10. PAROLE STESE AL SOLE
10. Parole stese al sole
(Alda Merini)
La Piera e l'Enrica si incrociavano sempre alla Messa delle otto e mezza del mattino, che ci andavano tutti i giorni, prima, quando si poteva uscire e non ascoltarla per radio, che adesso il "uirus" come lo chiamavano loro, con la "u" iniziale, le aveva confinate in casa.
I "giuvinòtt" come i loro nipotini gliel'avevano detto: "Noi lavoriamo da casa, con lo "smàrfon", che adesso si può fare tutto con quello. Perché non ne comperi uno anche tu, così ti tieni in contatto col mondo?"
"Tè ce l'hai lo smàrfon?" aveva chiesto dalla finestra l'Enrica alla Piera, quando l'aveva vista alla finestra. Che la curava. Cioè, non è che curasse lei, semplicemente stava alla finestra da tempo, a guardare fuori, la strada, cercare se casomai passasse qualcuno, per avere almeno una distrazione. "Va', g'hè in gir nisun!", diceva tra sé delusa. Che se ci fosse stato qualcuno a passeggiare o a correre ne sarebbe stata contrariata di quella rabbia triste delle persone sole: "Va' lì: ueh tè, giovane, non lo sai mica che bisogna stare in casa? Va' a cà tua, minga sta' in gir a curr!", gli avrebbe detto. Ma almeno avrebbe avuto qualcosa di nuovo a cui pensare.

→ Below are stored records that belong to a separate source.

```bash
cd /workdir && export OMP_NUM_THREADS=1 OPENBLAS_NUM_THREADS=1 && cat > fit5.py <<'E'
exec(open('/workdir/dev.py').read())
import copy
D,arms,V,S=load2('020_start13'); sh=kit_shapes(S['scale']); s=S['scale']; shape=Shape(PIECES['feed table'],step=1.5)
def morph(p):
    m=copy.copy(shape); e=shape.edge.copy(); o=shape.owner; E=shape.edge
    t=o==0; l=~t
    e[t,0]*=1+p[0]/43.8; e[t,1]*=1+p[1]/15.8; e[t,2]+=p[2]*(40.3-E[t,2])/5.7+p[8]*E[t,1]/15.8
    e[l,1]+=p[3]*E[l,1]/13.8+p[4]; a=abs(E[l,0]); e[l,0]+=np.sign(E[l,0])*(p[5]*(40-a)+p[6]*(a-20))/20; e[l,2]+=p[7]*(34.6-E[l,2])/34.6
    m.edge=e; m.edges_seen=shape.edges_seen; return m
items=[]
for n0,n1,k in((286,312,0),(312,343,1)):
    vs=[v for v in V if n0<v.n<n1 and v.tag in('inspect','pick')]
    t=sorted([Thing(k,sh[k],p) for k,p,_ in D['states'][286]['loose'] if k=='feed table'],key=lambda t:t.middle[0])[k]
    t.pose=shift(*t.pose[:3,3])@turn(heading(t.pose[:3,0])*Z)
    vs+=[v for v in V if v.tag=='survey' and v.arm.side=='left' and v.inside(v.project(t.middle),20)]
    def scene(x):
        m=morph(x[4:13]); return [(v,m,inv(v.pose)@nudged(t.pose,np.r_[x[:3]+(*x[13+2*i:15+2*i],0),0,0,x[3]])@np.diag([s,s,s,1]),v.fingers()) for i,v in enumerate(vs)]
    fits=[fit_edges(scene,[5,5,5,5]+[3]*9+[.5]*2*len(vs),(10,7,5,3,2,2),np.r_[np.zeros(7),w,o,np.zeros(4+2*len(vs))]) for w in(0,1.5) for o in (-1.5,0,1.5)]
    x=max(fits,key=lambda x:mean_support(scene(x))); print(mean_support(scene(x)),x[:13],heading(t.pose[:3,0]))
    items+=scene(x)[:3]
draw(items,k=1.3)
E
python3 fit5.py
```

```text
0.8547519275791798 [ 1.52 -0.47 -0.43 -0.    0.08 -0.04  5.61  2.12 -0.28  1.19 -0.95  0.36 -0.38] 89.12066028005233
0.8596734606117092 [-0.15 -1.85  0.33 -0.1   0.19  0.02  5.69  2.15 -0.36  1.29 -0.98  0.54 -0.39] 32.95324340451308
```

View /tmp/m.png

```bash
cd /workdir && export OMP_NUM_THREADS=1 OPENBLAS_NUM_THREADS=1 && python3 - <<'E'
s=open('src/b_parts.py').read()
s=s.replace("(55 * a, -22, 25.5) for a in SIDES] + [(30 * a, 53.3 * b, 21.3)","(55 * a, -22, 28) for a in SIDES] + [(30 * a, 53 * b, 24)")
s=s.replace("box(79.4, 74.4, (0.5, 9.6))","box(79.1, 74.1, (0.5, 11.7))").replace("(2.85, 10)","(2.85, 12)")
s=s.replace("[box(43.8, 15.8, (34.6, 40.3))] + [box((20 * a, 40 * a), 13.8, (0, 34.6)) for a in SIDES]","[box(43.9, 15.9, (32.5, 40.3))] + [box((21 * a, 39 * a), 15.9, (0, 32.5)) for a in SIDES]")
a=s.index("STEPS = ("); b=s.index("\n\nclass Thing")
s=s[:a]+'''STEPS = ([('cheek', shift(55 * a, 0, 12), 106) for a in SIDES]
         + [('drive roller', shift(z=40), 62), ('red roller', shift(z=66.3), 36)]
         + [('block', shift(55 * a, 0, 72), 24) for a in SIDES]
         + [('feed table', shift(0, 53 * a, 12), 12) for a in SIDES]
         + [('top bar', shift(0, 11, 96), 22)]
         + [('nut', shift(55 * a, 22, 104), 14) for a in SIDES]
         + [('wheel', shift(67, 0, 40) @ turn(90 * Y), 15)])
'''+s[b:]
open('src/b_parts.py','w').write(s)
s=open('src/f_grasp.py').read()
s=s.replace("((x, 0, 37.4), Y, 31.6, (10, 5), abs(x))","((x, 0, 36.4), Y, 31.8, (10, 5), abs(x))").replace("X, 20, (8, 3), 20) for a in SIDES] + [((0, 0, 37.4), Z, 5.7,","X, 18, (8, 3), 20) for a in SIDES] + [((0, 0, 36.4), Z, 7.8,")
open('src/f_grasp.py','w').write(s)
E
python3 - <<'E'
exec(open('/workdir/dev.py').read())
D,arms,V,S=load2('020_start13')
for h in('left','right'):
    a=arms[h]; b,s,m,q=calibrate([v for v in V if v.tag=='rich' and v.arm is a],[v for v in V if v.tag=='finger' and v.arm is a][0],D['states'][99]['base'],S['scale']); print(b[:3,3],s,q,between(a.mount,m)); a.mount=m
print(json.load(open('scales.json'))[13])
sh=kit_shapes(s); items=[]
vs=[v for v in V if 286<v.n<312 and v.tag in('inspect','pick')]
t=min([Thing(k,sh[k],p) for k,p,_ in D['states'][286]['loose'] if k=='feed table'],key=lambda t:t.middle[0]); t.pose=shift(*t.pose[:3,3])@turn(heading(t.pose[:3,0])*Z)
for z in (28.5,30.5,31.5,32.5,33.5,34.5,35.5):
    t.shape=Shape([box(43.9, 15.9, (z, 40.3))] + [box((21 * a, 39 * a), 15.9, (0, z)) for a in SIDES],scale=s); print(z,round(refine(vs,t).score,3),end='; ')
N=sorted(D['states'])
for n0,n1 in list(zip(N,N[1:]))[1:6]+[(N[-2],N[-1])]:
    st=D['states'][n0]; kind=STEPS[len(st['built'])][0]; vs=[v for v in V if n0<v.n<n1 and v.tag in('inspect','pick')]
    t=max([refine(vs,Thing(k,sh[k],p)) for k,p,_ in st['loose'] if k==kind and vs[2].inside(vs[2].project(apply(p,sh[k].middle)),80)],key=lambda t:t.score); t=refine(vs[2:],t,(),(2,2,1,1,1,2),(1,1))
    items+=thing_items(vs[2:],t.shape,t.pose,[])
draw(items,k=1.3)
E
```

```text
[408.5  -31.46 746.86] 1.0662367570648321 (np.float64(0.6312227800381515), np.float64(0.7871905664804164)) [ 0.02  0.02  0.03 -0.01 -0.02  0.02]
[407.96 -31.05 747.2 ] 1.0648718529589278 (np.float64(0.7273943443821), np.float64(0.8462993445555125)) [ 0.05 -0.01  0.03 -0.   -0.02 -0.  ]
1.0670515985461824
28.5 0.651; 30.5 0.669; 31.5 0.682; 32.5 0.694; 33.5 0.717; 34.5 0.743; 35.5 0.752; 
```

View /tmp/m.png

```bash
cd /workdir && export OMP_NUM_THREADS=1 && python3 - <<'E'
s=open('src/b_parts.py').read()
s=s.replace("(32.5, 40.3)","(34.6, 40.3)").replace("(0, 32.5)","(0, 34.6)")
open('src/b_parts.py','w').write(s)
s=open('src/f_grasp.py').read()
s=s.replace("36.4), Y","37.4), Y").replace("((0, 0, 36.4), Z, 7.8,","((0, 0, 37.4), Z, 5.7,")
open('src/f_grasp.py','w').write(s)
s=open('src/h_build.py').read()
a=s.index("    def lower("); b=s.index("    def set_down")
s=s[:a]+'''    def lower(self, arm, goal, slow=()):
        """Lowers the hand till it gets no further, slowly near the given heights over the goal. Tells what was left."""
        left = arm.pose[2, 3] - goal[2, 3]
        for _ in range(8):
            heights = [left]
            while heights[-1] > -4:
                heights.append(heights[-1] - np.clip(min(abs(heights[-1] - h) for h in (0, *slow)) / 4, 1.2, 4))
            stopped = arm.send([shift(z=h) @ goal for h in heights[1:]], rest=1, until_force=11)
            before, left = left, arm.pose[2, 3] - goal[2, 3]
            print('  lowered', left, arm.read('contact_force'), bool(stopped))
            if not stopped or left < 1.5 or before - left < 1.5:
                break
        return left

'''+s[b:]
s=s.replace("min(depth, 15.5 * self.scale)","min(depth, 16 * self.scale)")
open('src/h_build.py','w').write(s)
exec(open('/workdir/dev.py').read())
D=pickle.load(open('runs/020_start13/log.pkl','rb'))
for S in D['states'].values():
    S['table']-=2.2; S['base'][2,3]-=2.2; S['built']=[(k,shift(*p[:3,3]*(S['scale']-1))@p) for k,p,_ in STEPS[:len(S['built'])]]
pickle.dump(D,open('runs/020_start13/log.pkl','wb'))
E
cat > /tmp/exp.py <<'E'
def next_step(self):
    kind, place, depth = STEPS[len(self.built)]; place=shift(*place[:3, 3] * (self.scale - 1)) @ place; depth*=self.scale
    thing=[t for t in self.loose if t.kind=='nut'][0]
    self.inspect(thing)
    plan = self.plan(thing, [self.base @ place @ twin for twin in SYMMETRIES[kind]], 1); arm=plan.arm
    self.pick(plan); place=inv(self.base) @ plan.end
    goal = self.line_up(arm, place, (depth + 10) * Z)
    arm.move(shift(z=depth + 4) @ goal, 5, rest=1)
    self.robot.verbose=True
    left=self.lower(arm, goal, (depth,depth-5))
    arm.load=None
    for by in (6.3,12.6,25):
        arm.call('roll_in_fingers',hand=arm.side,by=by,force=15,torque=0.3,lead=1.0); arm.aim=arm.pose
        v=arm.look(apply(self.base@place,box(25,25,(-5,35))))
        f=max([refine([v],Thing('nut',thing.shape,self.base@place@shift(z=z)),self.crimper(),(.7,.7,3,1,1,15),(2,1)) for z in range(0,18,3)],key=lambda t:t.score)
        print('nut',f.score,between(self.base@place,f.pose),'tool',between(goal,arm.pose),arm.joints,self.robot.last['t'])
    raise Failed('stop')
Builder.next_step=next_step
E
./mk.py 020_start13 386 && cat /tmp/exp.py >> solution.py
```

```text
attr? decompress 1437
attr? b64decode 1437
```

Invece non c'era in giro nessuno. Per questo, quando aveva visto la Piera non aveva resistito: "Tè ce l'hai lo smàrfon?".
"Eh?", le aveva risposto la Piera dalla finestra. Che non è che non l'avesse sentita o non avesse capito, è che la Piera rispondeva sempre "Eh?" a tutti, la prima volta che le dicevano una cosa.
"Come la va?" diceva l'Enrica.
"Eh, si tira auanti...", con la "u" di "uirus", appunto.
"Cià che vado dentro a metter su il bollito!", aveva chiuso lì l'Enrica, come se avesse una squadra di calcio da sfamare, che la solitudine finge sempre di essere impegnatissima.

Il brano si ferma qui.